La Lega adotta la Fallaci
Difesa dai parlamentari del Carroccio, in testa nel sondaggio della Padania: è scoppiato l'amore tra la scrittrice anti-Islam e il popolo dei lumbard. "Ridà dignità all'Occidente".
di Luca Gelmini
ROMA - La Lega Nord ha un nuovo idolo: Oriana Fallaci. Sarà per gli anatemi a mezzo stampa contro i no-global o per le sue crociate all'indirizzo dell'Islam, ma la scrittrice, autrice fra l'altro del controverso articolo sul Social Forum pubblicato ieri dal Corriere della Sera, riscalda i cuori del popolo lumbard.
Dimenticate in fretta certe opinioni non proprio benevole nei confronti di Bossi e dei suoi seguaci, i leghisti l'hanno adottata. Paladina del cristianesimo, baluardo contro le invasioni barbariche dei Disobbedienti alla Casarini, la Fallaci, attaccata dalla sinistra, osteggiata dagli intellettuali, trova così nel Carroccio uno scudo alle polemiche che ad ogni sua sortita ormai l'accompagnano puntualmente.

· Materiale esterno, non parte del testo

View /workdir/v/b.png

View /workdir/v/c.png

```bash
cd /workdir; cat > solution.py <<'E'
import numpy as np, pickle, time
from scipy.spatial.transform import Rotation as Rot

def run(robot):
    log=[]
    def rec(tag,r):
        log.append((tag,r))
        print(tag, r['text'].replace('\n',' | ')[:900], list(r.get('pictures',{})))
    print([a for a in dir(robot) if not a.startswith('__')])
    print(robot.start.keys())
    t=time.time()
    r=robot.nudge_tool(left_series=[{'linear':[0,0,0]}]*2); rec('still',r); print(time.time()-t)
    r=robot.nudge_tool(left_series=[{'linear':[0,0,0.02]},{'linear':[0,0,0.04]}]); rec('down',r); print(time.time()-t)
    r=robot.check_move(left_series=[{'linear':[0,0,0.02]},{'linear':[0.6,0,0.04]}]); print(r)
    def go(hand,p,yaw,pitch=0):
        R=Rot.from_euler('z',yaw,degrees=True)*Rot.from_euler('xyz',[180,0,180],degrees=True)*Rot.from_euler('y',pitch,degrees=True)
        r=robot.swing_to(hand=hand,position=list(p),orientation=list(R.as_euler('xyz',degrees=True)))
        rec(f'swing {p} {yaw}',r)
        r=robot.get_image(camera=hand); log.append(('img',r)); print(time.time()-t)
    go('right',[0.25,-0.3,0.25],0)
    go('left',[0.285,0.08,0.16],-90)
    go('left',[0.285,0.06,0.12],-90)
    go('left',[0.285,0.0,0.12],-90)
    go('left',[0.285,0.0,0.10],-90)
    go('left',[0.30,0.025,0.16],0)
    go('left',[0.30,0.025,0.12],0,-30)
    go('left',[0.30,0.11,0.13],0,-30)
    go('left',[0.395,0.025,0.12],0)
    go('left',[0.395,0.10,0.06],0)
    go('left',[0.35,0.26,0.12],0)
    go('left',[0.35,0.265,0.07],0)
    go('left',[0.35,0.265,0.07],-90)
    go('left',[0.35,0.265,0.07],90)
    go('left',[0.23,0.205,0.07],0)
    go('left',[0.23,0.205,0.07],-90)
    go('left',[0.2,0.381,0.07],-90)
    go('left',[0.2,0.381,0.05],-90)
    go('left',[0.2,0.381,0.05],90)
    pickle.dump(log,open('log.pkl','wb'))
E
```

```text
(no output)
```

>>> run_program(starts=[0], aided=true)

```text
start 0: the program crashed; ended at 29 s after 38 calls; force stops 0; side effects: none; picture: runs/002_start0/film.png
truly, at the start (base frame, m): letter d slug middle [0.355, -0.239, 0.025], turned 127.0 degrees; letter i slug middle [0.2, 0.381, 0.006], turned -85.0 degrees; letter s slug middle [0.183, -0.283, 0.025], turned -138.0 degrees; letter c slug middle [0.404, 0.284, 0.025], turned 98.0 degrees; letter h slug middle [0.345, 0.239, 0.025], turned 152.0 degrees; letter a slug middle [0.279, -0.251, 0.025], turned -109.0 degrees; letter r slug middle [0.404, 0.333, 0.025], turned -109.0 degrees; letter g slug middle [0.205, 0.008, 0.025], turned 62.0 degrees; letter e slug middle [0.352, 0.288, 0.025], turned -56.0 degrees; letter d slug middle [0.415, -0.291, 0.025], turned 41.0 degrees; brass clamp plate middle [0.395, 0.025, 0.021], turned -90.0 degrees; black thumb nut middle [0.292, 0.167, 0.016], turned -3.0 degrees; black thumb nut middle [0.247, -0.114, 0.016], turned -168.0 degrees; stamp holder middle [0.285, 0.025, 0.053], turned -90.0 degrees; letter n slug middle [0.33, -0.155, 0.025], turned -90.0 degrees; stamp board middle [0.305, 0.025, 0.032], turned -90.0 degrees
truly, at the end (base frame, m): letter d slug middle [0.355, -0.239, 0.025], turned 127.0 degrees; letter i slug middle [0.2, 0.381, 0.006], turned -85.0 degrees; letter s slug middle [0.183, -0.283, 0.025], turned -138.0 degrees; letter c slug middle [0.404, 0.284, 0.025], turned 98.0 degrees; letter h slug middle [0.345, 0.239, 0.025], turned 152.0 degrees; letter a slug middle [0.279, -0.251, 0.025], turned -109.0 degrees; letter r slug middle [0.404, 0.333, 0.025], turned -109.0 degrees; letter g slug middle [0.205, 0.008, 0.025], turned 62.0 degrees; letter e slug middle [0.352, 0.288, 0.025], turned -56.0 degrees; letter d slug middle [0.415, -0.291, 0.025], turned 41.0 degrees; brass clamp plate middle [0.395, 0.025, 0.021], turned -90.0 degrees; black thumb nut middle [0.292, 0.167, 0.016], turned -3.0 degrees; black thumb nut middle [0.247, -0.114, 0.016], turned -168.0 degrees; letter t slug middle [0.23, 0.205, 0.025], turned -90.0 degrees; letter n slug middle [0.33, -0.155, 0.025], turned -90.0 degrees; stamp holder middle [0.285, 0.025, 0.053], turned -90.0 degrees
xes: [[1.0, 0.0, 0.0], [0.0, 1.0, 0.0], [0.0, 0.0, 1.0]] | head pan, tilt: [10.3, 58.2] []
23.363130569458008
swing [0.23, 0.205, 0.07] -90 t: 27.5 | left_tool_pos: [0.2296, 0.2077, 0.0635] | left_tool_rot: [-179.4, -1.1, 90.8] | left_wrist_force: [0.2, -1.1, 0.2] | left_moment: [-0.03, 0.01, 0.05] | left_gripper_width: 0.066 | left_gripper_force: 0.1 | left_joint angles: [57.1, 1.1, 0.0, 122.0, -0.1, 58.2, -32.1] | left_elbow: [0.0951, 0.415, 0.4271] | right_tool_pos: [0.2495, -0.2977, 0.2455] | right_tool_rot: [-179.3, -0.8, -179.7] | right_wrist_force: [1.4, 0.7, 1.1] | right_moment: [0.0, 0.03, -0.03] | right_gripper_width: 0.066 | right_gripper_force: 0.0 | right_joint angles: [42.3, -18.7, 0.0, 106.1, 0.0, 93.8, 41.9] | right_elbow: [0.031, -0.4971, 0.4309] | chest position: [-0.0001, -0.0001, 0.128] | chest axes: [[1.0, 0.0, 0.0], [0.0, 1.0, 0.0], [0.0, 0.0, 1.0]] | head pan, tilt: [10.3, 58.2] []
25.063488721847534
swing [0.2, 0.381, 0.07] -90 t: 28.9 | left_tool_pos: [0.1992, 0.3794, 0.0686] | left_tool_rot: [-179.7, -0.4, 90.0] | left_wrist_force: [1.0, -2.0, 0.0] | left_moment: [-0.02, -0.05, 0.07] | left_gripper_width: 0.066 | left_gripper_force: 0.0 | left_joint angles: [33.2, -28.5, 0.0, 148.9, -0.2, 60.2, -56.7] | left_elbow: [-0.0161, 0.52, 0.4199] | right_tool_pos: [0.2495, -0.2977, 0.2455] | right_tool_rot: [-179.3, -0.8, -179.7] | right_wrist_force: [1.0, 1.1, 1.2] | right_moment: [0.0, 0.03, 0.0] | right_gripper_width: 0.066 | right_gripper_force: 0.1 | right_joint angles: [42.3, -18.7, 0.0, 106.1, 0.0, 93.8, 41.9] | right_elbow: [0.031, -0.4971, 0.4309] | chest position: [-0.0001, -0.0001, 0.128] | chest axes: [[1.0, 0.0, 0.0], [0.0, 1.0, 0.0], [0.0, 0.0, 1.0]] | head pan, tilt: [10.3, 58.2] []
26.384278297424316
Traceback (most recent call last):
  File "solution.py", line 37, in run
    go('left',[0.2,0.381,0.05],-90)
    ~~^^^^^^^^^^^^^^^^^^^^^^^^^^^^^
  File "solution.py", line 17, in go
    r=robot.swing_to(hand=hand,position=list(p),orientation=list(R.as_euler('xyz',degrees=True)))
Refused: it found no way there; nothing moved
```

Bastava dare un'occhiata ai commenti dei politici di ieri, quando è scoppiata la bufera per quel intervento sul Corsera, per capire quanto sia profondo il feeling tra i leghisti e Oriana. Mentre da mezza Italia si levavano cori sdegnati, come già accaduto per l' articolo seguito all' 11 settembre, la gente che adora il Po, la patria e la famiglia si produceva in una difesa all'ultimo sangue della giornalista.
Da Bricolo, vicepresidente dei deputati del Carroccio, a Calderoli, numero due di Pera al Senato, era tutto uno schierarsi al fianco di una donna che sa "cosa vuol dire il coraggio della verità''. Monti, senatore leghista, intonava persino un peana: "Grazie Oriana perché stai dando dignità alla nostra cultura occidentale".
Ma non è solo tra i politici che la Fallaci fa il pieno di consensi. Negli ultimi giorni, nel sondaggio stilato dalla Padania, la Fallaci è schizzata in testa alle preferenze del popolo lumbard. Ha ottenuto più voti del filosofo Gilberto Oneto, maitre a penser di fede bossiana e tallona ormai da vicino una vera e propria icona dei fedelissimi di Alberto da Giussano come Gianfranco Miglio. Se questo non è amore...
(7 NOVEMBRE 2002, ORE 19:45)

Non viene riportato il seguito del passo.